Under the Pfizer Agreement, Pfizer has an exclusive license to develop, manufacture and commercialize certain compounds for all uses other than gastrointestinal, ophthalmic, and respiratory applications. The Company received an upfront cash payment of $10.0 million in 2019, and in March 2022, the Company recognized $2.5 million in licensing revenue related to a development milestone payment from Pfizer for the dosing of the first patient in the Phase 1 clinical trial.
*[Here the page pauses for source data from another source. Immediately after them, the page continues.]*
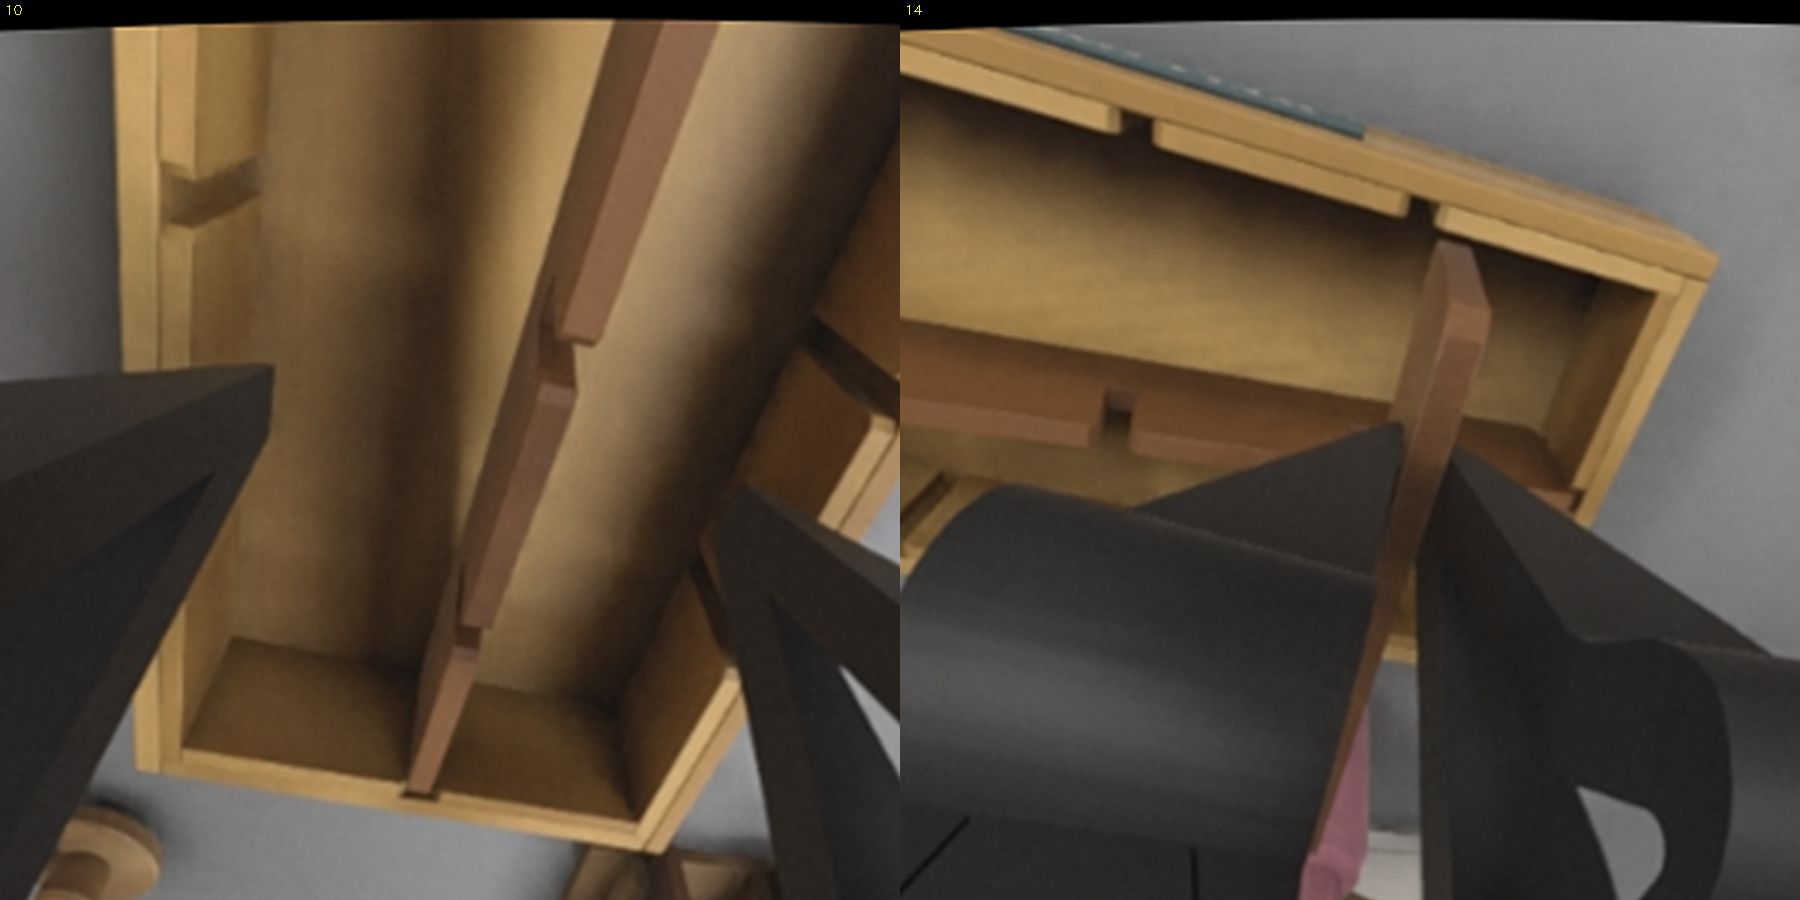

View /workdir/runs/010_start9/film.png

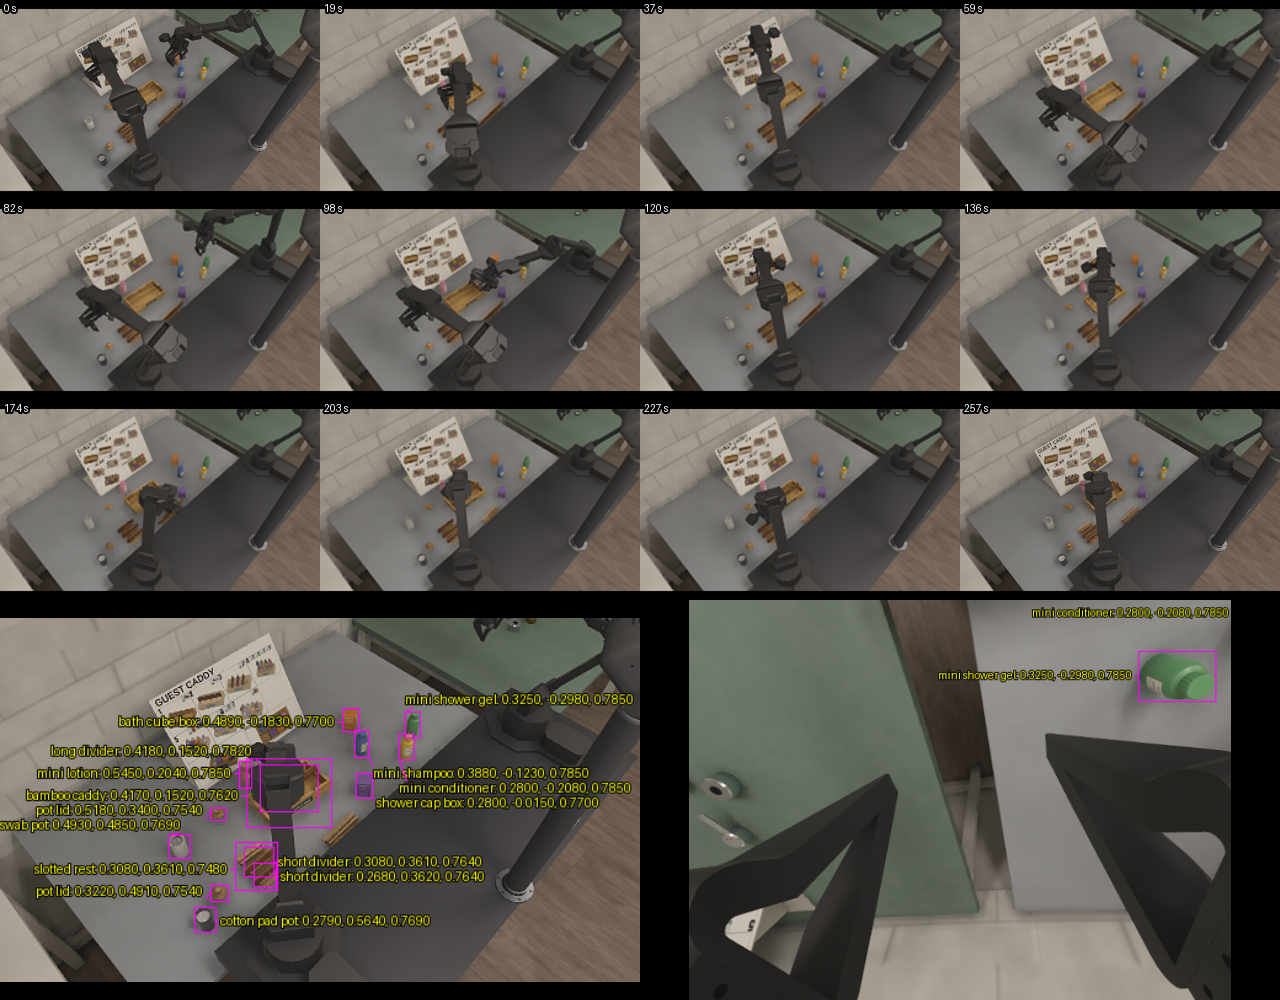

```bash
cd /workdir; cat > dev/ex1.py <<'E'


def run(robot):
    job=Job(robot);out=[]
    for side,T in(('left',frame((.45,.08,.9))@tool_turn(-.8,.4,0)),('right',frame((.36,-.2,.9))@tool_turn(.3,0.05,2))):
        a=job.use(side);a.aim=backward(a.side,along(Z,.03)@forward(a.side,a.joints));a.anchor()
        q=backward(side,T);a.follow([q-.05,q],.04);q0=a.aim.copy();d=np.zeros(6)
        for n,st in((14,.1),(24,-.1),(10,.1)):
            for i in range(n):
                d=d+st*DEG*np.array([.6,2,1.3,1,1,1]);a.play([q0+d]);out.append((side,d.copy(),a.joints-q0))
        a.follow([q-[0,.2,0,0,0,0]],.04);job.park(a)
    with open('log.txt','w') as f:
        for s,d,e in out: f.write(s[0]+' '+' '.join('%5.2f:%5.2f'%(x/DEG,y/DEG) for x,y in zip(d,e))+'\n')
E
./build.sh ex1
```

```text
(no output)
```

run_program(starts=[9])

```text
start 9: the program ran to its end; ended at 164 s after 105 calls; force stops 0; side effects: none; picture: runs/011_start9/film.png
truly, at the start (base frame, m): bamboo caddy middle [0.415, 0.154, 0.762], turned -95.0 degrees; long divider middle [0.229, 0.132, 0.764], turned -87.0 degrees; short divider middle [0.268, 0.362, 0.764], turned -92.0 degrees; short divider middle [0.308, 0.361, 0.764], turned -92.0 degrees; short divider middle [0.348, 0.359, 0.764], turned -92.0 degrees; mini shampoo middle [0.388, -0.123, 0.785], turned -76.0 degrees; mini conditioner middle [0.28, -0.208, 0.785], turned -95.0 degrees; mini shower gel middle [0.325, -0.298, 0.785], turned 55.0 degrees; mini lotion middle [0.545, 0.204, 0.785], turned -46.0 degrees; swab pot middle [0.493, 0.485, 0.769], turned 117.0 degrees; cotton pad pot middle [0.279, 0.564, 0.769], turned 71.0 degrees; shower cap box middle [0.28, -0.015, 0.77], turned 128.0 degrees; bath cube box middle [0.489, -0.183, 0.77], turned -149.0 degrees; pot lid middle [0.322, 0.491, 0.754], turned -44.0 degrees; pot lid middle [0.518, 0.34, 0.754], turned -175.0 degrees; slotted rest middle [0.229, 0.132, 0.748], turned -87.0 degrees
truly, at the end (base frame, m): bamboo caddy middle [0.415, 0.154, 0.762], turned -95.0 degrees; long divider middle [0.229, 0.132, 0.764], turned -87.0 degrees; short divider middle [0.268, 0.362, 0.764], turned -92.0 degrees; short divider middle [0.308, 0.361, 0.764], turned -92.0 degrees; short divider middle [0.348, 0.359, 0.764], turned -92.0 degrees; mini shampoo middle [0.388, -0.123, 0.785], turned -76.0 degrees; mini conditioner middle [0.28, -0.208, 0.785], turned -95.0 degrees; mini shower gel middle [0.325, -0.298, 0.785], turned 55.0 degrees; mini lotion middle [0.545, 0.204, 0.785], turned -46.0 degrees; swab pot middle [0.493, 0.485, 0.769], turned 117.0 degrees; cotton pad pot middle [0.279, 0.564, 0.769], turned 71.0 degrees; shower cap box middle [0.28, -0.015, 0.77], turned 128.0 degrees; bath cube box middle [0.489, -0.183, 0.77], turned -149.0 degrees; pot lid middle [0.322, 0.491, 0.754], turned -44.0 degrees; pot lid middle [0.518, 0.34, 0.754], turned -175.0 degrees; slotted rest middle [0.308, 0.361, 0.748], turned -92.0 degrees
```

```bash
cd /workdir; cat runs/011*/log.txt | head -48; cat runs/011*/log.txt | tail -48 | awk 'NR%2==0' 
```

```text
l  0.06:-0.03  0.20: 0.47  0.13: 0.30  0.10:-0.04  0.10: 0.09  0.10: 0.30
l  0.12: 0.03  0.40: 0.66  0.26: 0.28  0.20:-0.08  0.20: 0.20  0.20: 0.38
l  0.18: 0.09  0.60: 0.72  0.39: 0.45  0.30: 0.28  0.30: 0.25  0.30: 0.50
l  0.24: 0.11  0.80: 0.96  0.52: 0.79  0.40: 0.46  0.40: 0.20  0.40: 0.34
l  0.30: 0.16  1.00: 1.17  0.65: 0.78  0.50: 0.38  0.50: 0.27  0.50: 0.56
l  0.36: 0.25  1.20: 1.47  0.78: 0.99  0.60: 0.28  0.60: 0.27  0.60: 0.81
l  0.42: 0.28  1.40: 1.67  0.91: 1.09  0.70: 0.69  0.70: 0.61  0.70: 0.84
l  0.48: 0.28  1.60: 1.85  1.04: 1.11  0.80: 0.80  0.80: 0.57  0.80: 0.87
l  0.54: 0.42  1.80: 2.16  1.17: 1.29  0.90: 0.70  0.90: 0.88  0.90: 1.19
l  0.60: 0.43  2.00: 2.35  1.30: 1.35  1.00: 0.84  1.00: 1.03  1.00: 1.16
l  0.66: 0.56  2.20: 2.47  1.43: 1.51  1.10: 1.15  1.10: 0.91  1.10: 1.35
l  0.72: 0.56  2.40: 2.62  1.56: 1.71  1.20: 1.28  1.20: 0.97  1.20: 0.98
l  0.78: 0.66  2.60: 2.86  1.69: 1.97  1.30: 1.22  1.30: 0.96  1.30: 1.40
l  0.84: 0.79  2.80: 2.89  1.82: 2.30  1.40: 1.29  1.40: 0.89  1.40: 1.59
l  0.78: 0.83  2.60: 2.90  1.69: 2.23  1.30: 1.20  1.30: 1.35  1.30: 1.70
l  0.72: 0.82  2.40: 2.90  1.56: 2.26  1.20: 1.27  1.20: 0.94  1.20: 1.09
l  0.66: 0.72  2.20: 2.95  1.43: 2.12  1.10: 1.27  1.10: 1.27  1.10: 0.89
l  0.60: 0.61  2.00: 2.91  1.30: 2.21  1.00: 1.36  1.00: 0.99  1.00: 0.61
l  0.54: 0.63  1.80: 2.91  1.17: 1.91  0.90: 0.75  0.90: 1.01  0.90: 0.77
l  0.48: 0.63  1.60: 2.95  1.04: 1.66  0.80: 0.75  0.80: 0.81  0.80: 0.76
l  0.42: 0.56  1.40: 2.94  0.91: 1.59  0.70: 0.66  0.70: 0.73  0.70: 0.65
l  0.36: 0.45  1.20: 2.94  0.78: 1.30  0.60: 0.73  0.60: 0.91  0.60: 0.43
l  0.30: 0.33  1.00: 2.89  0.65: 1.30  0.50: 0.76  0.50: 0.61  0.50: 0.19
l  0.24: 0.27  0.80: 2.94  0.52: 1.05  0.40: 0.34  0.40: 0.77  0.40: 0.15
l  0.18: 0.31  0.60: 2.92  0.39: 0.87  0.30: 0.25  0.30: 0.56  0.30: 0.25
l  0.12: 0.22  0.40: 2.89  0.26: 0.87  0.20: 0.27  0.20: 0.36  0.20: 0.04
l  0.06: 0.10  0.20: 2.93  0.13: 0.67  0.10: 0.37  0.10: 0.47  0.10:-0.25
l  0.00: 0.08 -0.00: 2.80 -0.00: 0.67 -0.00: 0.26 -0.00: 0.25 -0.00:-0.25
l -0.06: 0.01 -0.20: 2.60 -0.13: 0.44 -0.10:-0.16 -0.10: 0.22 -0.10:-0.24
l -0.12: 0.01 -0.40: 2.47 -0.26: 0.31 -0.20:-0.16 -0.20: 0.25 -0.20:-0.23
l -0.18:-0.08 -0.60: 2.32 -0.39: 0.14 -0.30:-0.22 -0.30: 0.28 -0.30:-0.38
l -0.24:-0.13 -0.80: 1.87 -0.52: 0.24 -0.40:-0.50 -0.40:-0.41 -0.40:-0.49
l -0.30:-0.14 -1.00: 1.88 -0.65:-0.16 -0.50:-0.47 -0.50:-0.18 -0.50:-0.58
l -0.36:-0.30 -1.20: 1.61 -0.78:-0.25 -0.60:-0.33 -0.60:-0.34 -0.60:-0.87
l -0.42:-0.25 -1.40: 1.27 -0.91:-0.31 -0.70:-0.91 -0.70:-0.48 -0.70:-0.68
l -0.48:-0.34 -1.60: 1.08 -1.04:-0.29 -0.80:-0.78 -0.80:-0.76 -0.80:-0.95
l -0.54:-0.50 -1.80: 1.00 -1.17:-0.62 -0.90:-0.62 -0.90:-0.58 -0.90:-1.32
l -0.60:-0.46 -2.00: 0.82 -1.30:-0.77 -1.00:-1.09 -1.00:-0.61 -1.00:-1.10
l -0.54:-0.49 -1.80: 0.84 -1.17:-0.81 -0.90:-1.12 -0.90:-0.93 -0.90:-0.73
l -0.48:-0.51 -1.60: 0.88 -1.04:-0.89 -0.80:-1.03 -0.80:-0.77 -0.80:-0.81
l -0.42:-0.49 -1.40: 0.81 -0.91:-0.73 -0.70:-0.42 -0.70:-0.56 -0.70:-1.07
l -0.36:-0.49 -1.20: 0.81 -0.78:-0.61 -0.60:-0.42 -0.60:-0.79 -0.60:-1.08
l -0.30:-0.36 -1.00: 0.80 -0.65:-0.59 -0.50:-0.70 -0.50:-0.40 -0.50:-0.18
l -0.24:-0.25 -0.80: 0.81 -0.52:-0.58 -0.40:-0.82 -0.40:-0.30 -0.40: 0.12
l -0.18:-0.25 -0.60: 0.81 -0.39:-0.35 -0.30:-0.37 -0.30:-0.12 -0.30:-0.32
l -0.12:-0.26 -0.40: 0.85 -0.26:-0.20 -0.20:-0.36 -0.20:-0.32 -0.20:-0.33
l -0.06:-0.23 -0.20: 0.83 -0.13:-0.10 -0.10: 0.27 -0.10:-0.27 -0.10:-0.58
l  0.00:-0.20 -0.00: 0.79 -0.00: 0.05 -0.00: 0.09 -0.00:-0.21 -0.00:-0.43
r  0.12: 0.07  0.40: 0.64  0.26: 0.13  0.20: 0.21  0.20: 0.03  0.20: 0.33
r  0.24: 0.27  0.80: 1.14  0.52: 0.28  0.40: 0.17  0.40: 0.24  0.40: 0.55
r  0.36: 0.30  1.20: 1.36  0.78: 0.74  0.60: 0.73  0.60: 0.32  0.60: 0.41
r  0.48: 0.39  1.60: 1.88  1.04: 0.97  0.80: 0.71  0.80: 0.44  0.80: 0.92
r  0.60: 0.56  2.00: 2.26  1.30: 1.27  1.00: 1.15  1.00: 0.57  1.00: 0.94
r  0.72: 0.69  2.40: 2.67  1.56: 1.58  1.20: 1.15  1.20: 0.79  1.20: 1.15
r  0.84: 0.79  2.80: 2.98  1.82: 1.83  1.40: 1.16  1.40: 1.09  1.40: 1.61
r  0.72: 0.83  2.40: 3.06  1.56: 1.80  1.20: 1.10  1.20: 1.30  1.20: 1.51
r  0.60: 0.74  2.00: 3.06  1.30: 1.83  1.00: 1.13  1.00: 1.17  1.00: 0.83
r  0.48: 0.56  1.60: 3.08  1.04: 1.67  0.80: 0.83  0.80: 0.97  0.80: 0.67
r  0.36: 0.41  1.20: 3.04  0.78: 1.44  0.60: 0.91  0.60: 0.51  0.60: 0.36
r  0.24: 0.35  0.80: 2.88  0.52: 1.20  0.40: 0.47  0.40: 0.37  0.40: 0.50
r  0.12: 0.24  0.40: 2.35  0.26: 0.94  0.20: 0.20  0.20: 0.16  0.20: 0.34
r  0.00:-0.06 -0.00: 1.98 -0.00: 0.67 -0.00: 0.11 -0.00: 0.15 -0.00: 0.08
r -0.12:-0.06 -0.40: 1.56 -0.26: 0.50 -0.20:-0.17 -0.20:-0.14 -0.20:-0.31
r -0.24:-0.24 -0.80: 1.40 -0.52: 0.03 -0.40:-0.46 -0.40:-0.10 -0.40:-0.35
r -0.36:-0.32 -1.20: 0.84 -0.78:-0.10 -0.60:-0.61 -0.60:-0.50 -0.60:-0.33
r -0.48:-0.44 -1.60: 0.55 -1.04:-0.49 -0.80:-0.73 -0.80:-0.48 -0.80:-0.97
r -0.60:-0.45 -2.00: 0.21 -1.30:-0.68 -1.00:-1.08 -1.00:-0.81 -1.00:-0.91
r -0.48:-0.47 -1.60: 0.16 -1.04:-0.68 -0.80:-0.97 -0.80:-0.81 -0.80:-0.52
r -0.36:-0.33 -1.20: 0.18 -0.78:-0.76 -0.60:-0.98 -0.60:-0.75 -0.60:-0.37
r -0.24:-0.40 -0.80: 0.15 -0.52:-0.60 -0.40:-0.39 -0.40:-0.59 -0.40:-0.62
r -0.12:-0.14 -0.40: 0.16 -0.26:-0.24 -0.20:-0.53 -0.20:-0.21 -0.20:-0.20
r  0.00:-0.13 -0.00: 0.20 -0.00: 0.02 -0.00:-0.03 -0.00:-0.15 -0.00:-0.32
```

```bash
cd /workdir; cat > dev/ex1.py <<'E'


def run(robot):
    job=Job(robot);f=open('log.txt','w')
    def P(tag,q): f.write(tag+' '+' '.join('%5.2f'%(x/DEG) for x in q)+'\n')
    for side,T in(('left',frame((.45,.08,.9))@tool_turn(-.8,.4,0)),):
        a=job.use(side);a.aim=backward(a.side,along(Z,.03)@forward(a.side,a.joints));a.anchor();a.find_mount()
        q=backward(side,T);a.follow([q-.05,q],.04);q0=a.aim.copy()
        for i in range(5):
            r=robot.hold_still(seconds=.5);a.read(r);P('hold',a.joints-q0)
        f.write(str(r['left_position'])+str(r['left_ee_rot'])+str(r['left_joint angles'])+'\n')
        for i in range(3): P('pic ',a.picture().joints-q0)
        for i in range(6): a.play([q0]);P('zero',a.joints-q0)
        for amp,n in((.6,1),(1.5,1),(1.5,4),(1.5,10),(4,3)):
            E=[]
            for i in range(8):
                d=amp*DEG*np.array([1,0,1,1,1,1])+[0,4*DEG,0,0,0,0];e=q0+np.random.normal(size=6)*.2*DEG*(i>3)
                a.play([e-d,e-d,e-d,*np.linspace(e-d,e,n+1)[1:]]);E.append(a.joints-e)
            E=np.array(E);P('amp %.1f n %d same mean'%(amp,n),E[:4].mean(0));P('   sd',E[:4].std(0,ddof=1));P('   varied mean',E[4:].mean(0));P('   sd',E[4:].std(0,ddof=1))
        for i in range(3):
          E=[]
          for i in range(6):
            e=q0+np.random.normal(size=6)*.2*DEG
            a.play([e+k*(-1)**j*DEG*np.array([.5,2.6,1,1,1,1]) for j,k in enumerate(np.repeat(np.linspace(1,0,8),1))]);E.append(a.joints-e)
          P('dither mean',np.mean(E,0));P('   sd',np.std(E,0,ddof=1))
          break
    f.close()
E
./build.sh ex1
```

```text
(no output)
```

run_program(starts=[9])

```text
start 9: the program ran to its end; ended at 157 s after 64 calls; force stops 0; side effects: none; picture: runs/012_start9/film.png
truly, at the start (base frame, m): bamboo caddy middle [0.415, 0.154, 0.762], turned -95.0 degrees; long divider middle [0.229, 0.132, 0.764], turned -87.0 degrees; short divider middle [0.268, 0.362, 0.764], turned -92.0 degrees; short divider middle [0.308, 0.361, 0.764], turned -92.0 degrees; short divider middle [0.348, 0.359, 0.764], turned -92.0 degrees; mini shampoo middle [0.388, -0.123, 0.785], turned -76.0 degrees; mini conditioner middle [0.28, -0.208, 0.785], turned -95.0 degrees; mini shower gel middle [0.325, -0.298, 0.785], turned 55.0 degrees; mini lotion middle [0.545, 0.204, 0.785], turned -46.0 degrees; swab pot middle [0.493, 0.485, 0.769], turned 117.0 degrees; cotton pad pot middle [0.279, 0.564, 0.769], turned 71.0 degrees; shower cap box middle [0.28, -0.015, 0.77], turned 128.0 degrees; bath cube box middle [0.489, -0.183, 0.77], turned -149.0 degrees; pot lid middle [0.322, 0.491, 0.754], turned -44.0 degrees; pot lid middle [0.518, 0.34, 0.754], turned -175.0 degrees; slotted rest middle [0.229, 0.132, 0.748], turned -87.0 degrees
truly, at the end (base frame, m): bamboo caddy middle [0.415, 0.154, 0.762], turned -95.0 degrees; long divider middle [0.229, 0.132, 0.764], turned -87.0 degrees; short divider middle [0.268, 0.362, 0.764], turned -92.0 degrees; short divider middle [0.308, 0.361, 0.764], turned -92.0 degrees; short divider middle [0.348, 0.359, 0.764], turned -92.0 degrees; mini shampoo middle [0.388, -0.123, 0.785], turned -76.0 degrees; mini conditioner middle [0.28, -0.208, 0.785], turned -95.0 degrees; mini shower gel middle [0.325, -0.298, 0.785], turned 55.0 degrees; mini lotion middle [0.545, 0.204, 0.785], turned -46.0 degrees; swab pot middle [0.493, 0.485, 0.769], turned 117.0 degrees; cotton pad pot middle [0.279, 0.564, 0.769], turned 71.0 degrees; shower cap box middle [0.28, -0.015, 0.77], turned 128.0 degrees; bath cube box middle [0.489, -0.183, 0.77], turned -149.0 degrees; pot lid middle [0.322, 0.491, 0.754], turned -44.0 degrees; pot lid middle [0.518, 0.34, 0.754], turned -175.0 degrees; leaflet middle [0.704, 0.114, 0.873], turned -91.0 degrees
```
As of December 31, 2022, the Company is eligible to receive up to an additional $237.5 million in development and sales milestone payments from Pfizer. In addition, the Company is eligible to receive a tiered royalty on worldwide net sales of any potential products under the license at percentage royalty rates ranging from middle single-digits to low double-digits.

The Pfizer Agreement is accounted for under ASC 606. The Company identified two performance obligations primarily comprised of the delivery of the license and samples of tangible materials which were completed in December 2019. The transaction price was determined to be the upfront payment of $10.0 million which the Company recognized as licensing revenue in December 2019.

The future potential milestones payable under the Pfizer Amendment were not included in the transaction price, as they were all determined to be fully constrained following the concepts of ASC 606. As part of the Company’s evaluation of the development milestones constraint, the Company determined that the achievement of such milestones is contingent upon success in future clinical trials and regulatory approvals which are not within its control and uncertain at this stage. The Company expects that the sales-based milestone payments will be recognized when the sales occur or

the milestone is achieved. The Company will re-evaluate the transaction price each quarter and as uncertain events are resolved or other changes in circumstances occur.